Quanto sono importanti, allora, tutte quelle occasioni che la comunità offre ai giovani perché sappiano ascoltare: catechesi, lectio divina, ritiri, esercizi spirituali… Tutto questo senza dimenticare che è necessario saper ascoltare il Signore anche quando decide di parlare attraverso la voce dei fratelli. In questo senso vanno valorizzati gli incontri di revisione di vita, quelli in cui la comunità si pone in ascolto dei bisogni e delle necessità dei fratelli per lasciarsi da loro interpellare, i dialoghi personali con l’educatore o con il padre spirituale in cui il giovane è aiutato a saper riconoscere nelle vicende della propria vita, anche in quelle apparentemente più banali, un appello del Signore[2]

Se la comunità diventerà un’ottima “cassa di risonanza”, perché il suono della Voce di Dio e del coro dei fratelli possa risuonare in tutta chiarezza ed essere udita da tutti, allora sarà capace di far sgorgare nell’animo dei giovani la domanda strategica[3] “che devo fare, Signore?”. E a partire da questo interrogativo il desiderio del dono di sé  incomincerà a trovare le strade per concretizzarsi. Altrimenti resterà sempre e solo un pio desiderio.

 

Condivisione dei doni

Penso ad alcune “processioni offertoriali” dove si porta all’altare di tutto e di più, affrettandosi subito dopo a riprendersi il tutto. Per questo a volte viene da chiedersi: ma abbiamo proprio dato tutto? O ci siamo limitati a qualche piccolo gesto di cortesia o di buona educazione: “vuole favorire?”. Mi fa sempre pensare ciò che afferma S. Ambrogio: “Dio non guarda ciò che tu doni, ma ciò che conservi per te”. È vero, a volte siamo capaci di dare tanto, ma alcune cose ce le teniamo ben strette e non le vogliamo cedere. E, forse, sono proprio quelle le cose che il Signore desidera da noi! La presentazione dei doni dovrebbe essere vissuta da una comunità come offerta delle “primizie” e non certamente “del superfluo”. E le “primizie” non sono il segno tangibile della benedizione del Signore? 

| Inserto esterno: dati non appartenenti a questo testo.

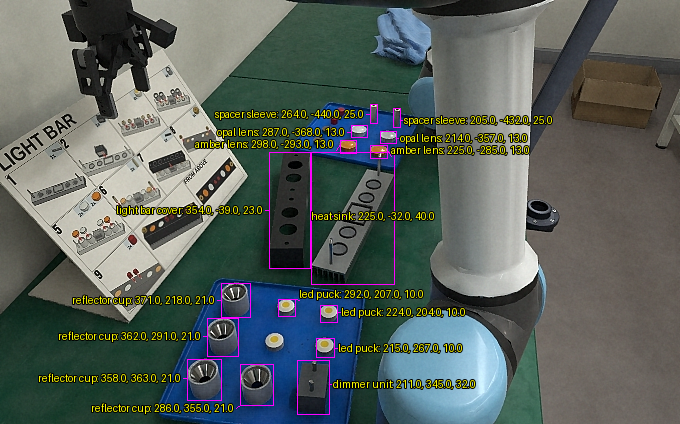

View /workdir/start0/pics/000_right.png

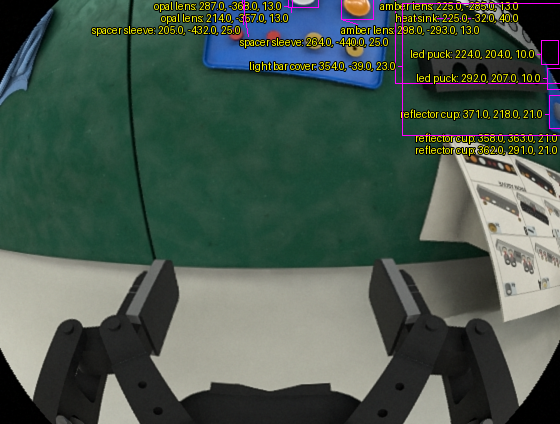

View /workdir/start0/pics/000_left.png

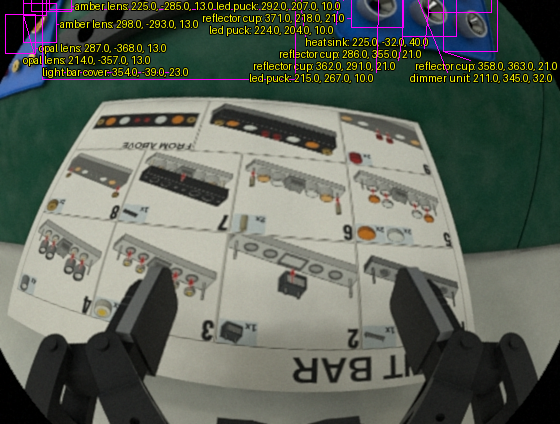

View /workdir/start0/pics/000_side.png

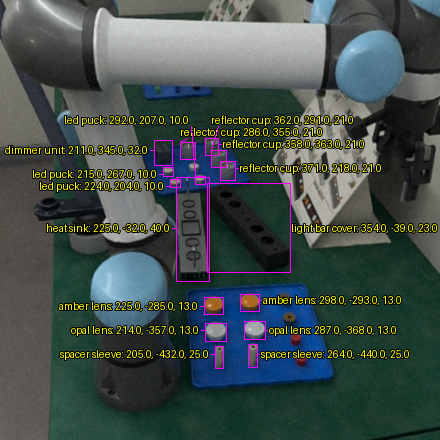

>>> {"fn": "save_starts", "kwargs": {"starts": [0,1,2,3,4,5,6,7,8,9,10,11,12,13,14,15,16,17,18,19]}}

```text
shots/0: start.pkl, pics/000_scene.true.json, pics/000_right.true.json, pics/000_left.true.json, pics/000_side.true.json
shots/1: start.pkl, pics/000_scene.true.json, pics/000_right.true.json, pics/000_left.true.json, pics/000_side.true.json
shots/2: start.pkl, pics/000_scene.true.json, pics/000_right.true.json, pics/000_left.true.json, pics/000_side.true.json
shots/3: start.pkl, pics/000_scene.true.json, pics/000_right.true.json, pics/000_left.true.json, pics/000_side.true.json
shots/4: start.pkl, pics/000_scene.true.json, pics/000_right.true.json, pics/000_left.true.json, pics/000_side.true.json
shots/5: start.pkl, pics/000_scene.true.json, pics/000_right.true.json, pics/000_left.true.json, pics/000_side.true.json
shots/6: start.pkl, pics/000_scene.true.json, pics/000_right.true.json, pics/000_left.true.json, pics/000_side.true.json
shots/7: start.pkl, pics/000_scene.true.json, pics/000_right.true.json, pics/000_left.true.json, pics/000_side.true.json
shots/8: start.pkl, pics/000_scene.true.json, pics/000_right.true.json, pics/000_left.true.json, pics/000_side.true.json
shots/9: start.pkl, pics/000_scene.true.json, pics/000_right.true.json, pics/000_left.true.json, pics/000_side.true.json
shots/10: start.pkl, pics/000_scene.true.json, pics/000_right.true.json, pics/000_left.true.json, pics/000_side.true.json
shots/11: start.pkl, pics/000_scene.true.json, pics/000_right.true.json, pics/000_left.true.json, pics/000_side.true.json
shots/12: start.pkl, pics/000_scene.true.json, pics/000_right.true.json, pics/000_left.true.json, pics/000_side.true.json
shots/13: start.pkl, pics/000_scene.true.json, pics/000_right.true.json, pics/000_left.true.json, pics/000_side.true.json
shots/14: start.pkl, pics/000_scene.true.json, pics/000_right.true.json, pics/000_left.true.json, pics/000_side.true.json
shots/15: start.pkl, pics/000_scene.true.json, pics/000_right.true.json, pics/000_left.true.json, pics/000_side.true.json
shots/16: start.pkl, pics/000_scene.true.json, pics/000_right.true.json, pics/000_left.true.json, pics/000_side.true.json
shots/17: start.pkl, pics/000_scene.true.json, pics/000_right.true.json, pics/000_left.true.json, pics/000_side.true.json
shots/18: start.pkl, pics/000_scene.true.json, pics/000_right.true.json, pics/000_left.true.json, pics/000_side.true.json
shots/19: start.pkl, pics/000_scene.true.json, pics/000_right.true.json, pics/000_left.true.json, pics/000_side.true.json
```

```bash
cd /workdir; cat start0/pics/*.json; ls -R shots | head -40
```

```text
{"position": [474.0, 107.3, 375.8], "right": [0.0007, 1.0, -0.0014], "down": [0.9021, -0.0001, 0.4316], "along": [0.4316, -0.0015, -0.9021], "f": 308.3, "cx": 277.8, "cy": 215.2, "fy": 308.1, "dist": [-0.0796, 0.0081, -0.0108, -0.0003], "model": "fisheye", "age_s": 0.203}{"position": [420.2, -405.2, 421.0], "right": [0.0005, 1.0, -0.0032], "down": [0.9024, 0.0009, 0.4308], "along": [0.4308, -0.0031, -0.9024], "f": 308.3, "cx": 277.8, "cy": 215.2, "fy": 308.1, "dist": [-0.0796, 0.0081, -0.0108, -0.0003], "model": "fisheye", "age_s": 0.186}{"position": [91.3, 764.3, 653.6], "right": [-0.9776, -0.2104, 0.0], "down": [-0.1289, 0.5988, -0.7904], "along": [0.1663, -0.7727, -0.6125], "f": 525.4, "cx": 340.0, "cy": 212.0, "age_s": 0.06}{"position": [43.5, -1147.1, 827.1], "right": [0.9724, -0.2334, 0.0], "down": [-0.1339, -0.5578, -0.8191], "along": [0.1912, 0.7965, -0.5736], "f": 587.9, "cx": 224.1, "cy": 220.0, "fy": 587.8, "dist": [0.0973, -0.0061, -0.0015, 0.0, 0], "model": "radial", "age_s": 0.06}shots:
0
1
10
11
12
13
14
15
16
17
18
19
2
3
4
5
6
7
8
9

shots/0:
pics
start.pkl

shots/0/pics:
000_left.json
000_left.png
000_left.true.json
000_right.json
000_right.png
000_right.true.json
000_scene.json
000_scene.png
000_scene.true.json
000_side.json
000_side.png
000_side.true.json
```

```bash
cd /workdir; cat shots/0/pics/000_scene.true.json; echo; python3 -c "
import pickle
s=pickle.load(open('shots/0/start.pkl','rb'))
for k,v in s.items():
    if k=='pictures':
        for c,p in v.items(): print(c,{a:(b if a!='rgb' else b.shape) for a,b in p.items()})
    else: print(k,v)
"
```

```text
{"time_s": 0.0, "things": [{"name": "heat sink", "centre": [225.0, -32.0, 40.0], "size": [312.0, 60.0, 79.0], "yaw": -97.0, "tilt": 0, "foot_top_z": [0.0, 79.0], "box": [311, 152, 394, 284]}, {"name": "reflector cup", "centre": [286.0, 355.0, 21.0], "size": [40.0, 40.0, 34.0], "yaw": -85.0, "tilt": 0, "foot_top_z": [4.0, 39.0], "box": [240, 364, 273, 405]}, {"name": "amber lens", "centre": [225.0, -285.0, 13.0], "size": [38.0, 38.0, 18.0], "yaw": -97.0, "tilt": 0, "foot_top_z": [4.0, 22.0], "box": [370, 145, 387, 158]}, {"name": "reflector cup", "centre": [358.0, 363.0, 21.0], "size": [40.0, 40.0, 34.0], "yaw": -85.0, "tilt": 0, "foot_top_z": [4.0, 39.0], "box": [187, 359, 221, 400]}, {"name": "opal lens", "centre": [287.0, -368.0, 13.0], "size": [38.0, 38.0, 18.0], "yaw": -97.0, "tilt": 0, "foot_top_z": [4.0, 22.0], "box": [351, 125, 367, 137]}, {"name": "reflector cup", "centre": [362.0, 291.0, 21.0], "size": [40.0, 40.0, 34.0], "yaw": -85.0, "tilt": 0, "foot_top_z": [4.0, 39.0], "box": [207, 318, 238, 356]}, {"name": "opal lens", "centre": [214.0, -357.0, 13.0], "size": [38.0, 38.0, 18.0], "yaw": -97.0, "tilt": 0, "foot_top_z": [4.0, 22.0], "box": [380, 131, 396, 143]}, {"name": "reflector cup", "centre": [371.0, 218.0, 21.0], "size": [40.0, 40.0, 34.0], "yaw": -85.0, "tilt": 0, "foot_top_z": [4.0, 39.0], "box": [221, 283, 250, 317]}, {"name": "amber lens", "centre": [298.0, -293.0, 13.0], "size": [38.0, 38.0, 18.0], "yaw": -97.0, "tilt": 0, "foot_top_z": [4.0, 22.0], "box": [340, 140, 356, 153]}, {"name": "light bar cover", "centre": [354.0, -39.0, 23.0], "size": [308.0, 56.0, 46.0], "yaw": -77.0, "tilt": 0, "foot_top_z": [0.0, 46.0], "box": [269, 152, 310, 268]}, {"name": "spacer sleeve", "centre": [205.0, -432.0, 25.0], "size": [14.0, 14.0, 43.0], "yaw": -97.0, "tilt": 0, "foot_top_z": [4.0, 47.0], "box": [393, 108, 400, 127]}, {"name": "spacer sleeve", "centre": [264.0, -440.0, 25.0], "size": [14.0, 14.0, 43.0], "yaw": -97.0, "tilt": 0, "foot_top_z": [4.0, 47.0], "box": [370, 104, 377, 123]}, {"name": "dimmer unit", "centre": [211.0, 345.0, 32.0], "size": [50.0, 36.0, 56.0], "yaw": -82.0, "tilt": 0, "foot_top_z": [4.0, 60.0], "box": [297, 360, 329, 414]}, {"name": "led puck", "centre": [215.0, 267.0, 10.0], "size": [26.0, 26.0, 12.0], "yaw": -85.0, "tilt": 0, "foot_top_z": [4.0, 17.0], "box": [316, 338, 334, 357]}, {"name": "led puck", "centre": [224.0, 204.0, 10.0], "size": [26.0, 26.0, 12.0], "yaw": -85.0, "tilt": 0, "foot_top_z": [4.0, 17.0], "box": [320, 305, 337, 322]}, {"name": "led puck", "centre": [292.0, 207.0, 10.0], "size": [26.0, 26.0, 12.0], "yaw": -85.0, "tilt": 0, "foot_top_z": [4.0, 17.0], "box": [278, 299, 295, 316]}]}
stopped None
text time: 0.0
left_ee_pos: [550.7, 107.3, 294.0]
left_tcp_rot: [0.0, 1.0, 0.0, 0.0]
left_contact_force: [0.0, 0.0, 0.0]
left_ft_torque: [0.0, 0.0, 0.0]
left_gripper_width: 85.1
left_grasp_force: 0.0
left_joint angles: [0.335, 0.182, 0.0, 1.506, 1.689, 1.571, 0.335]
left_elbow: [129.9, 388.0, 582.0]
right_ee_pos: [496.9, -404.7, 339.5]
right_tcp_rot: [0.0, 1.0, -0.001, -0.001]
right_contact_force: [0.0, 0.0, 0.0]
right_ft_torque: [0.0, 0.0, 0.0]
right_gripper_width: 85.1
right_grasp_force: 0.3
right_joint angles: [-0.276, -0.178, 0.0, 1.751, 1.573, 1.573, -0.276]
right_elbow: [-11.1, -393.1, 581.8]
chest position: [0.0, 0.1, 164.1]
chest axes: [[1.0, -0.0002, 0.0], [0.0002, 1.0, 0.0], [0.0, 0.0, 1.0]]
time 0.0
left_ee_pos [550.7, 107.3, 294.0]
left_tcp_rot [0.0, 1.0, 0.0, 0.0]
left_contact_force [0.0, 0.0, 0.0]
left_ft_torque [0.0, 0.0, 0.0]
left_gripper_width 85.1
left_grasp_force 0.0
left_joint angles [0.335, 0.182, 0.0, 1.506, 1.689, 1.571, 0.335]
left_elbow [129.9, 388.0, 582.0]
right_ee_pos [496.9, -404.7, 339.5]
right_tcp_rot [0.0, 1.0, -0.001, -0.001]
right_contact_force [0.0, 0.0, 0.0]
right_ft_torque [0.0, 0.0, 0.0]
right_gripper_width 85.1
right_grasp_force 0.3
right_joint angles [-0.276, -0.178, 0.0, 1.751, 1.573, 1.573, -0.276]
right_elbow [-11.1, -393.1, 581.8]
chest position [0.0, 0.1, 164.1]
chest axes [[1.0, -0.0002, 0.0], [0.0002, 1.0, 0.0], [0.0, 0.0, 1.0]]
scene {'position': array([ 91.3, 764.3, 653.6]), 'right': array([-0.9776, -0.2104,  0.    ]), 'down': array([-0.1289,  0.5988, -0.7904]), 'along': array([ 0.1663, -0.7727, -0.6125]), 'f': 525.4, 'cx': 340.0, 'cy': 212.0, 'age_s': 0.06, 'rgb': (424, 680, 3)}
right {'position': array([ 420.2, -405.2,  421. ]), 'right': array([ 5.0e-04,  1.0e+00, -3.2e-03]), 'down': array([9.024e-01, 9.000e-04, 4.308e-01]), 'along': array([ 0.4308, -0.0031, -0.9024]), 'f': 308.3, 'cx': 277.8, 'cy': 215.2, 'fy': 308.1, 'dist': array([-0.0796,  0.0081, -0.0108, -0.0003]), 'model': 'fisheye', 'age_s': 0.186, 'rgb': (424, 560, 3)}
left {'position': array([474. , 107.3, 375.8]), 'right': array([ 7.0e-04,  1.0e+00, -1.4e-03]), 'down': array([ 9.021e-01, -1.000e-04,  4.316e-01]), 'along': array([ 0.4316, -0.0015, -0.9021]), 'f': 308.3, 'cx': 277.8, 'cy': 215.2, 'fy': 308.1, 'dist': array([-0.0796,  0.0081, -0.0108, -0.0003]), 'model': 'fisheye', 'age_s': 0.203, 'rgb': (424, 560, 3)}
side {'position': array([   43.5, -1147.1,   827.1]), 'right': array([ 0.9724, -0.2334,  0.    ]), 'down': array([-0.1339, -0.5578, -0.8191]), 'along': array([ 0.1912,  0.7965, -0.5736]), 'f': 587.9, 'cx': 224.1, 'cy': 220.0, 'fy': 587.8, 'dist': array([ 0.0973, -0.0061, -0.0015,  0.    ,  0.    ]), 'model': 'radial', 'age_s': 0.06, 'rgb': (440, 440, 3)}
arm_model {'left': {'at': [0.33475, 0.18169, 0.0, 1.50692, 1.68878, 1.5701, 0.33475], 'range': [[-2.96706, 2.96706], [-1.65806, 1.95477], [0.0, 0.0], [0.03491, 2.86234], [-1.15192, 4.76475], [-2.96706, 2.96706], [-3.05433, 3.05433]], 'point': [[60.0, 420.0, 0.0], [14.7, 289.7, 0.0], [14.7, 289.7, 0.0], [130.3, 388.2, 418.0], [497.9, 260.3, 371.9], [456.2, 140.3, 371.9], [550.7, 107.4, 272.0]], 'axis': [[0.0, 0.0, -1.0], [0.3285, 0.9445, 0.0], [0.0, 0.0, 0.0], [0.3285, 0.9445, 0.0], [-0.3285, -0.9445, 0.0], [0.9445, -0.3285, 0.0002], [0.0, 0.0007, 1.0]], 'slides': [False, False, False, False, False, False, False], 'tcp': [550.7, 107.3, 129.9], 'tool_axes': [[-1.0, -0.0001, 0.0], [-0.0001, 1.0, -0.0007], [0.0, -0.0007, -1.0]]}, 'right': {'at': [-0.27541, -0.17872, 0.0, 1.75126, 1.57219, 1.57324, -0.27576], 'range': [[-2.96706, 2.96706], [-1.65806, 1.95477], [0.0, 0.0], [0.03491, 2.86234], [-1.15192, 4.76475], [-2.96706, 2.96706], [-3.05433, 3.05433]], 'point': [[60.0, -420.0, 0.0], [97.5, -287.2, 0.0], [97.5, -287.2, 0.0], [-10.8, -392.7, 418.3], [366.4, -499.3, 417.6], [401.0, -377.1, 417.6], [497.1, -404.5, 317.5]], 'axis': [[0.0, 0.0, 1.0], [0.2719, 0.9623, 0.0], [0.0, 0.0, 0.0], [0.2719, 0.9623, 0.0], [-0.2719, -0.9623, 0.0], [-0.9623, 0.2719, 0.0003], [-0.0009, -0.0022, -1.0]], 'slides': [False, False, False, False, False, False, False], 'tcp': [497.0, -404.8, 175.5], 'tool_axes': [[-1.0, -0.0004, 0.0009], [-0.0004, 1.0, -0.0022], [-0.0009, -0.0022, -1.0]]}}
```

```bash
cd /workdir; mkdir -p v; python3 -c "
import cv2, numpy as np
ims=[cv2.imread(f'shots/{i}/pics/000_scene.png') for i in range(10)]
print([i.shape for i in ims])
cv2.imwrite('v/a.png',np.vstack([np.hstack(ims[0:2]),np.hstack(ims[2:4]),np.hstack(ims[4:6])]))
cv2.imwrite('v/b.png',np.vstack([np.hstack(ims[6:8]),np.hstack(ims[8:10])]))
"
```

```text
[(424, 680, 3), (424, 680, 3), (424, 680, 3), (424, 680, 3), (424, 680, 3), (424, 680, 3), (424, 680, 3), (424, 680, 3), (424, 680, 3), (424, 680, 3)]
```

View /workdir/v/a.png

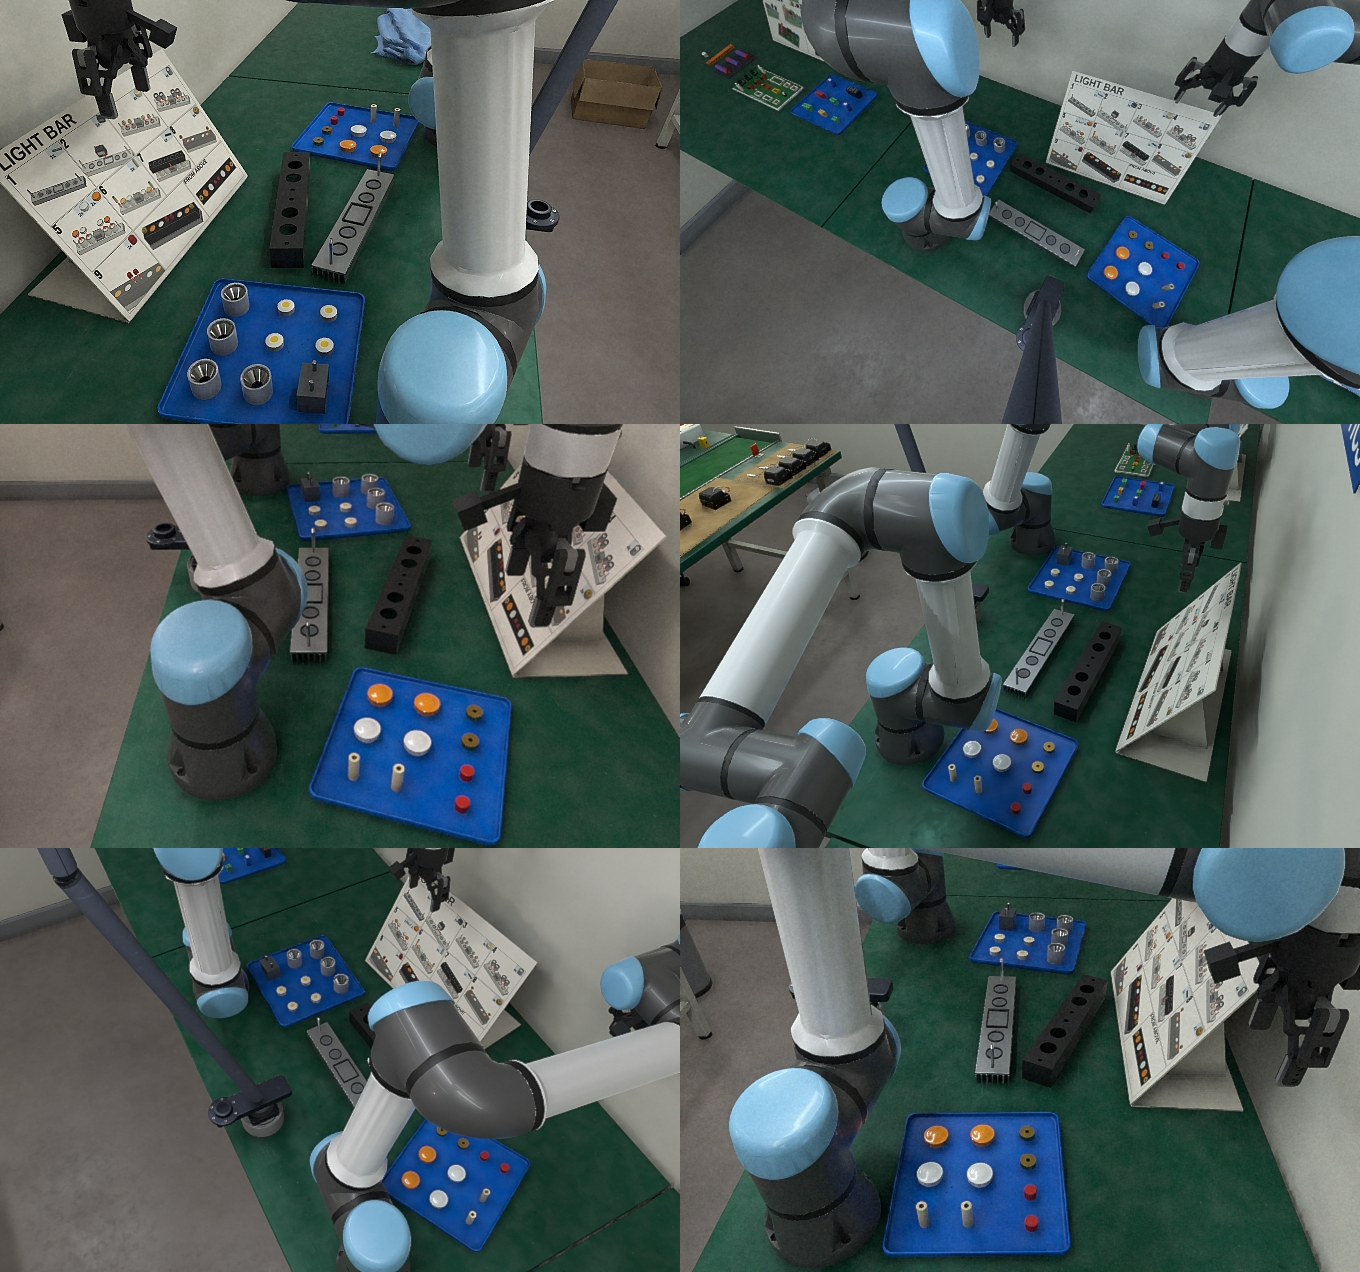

Una comunità educherà i giovani al dono di sé se saprà accogliere, stimare e condividere i doni unici e irripetibili che il Signore elargisce ad ogni persona e che danno volto alla loro vocazione specifica. Di qui deriva l’impegno perché nessuno si senta “trascurato” nel suo dono o, peggio, “inutile”, e anche perché nessuno presuma di poter spadroneggiare all’interno della comunità accentrando tutto in sé ed escludendo gli altri, a causa dell’invidia o della gelosia. Una tale comunità non “sfrutterà” la sete di protagonismo presente nei giovani per affidare loro delle attività, ma li accompagnerà perché sappiano riconoscere il dono particolare che Dio ha fatto loro e sentano la gioia di poterlo condividere con i fratelli[4]. Questa comunità sarà capace non tanto di far fare qualcosa ai giovani, quanto piuttosto di sollecitarli a donare se stessi in quello che fanno, collaborando e condividendo con i fratelli la gioia di essere al servizio del Regno.

 

Ed ora… al lavoro!

Sono queste solo alcune riflessioni che mi auguro possano aiutare a celebrare un’Eucaristia dove tutta la vita della comunità viene interpellata e trasfigurata e, pertanto, resa capace di accompagnare i giovani nel “dono di sé”. Perché “nel mistero celebrato il credente non può non riconoscere la propria personale vocazione, non può non udire la voce del Padre che nel Figlio, per la potenza dello Spirito, lo chiama a donarsi a sua volta per la salvezza del mondo”[5]

 

 

 

 

Note

[1] “Facendo memoria del Suo Signore, in attesa che egli torni, la chiesa entra in questa logica del dono totale di sé… essa cresce e si edifica nella carità” (ETC, 17).

[2] NVNE, 27/a.

[3] Ibidem, 26.

[4] “Se ogni vocazione nella Chiesa, è un dono da vivere per gli altri, come servizio di carità nella libertà, allora è anche un dono da vivere con gli altri. Dunque lo si scopre solo vivendo in fraternità. La fraternità ecclesiale non è solo virtù comportamentale, ma itinerario vocazionale” (NVNE, 27/b).

[5] NVNE, 27/a.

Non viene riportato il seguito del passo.